Итак, каждый день я возвращаюсь в квартиру, лихорадочно пролистываю страницы, смотрю на фотографии мужчин — некоторые распростерты возле обшарпанных кафе в Мьяно, из их тел, словно нефть, течет темная кровь. Кто-то сидит в машине в Марильяно с аккуратным пулевым отверстием во лбу. Чьи-то окоченевшие трупы находят в бесконечных грудах неаполитанского мусора отеля «Чентро сторико». Просматривая фотографии, я думаю: «Это он, Марк? Вот как все закончилось? Неужели все закончилось?»
И каждый раз моя рана становится шире, каждый раз, когда я понимаю: нет, это не Марк, но каждый раз я знаю, что скоро настанет тот самый день. Я совершу последнюю траурную прогулку до киоска на виа Партенопе, скажу «buongiorno» продавцу, отдам ему несколько монет, открою ужасающие страницы «Иль маттино» и увижу Марка.
Мертвым.
Наконец, теплым вечером в начале сентября, когда я пребываю на грани саморазрушения или превращения в кого-то, кем не хочу быть, когда боль становится невыносимой, я иду по тенистым тротуарам Кьяйя до Палаццо Роскаррик. Это последняя попытка, а потом… Что потом? Что я смогу сделать? Не знаю.
Заворачиваю за угол — и сердце мое обрывается. Палаццо Роскаррик выглядит иначе: на двери висячий замок. Окна закрыты ставнями. Ни единого признака жизни. На стене вывеска: «Продается».
Не знаю, что именно это значит. Возможно, Марк уже мертв и все держится в тайне. Такое часто случается. Как вариант, он куда-то сбежал, в Южный Тироль, Лондон, Нью-Йорк, Бразилию, и продает дом, чтобы скрываться и дальше. Мне хочется плакать только оттого, что этот чудесный дом заколочен досками и выставлен на продажу. Но на этот раз мои эмоции на пределе, я в отчаянии, опустошена. И отвергнута.

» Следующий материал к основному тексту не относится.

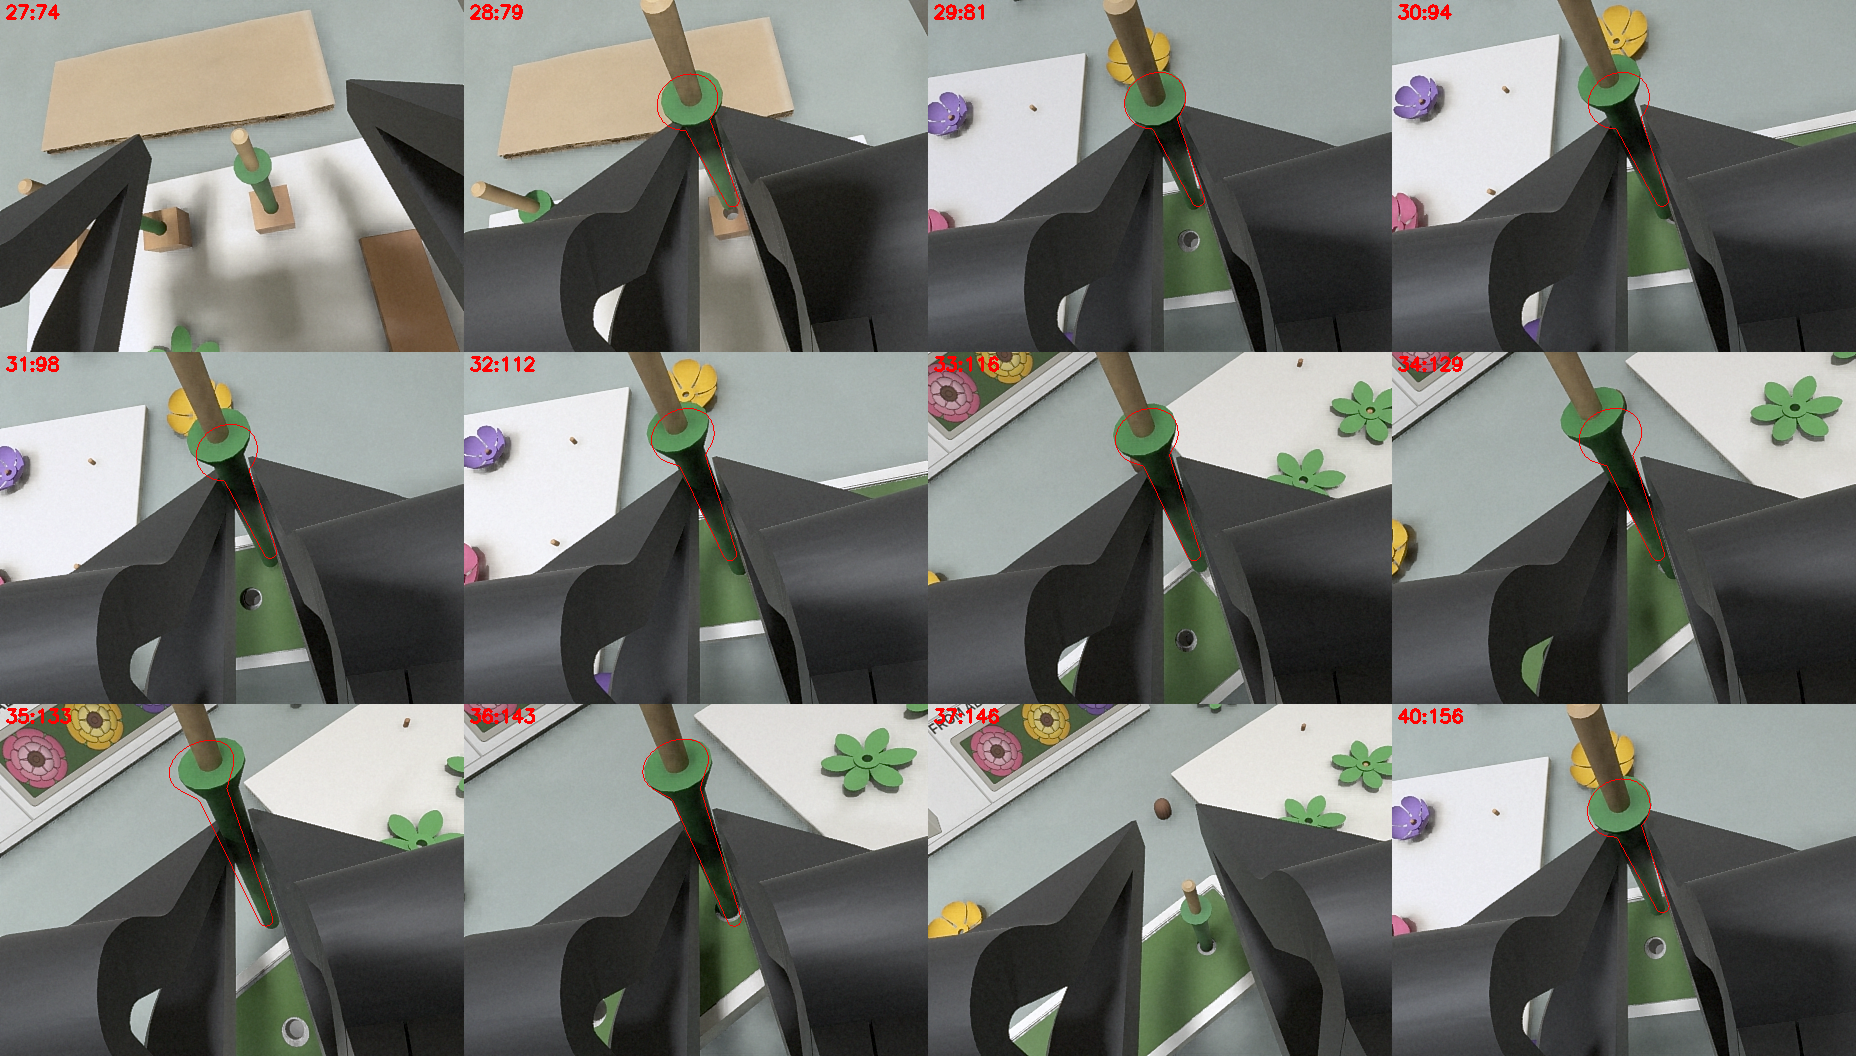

Я приняла, что он навсегда ушел из моей жизни. Не важно, умер он или уехал. Какое это имеет значение? Теперь я думаю, мне пора спасаться самой. Возможно, Джессика права, я тоже в опасности. Я слишком многое видела.
Устало плетусь к своей квартире, поднимаю телефон, чтобы позвонить маме в Сан-Хосе. Она уже несколько недель звонит мне и пишет, спрашивая, все ли со мной в порядке. Наверное, ее материнское чутье подсказало, что дела у меня пошли наперекосяк. Но что именно не так, она вряд ли может догадаться. По понятным причинам я не хочу рассказывать ей. Не могу рассказать. Не зная ничего о мистериях, она будет в полной растерянности, а эту часть истории я совершенно не могу раскрывать. И не потому, что стыжусь, наоборот, потому что все слишком запутано и я больше не могу думать об этом.
В далекой Калифорнии звонит телефон.
— Алло? — отвечают на звонок.
— Привет, мам.
— Милая! — В ее голосе притворное веселье. — Александра, дорогая, как здорово, что ты позвонила. Как ты там? Мальчики постоянно спрашивают про тебя, и папа только утром сказал, что…
— Мам, — прерываю я ее на полуслове, — я возвращаюсь домой.
Мама на мгновение замолкает. Вежливо и заботливо. Она знает, что я многого недоговариваю, но не хочет допытываться, если я сама не желаю рассказывать.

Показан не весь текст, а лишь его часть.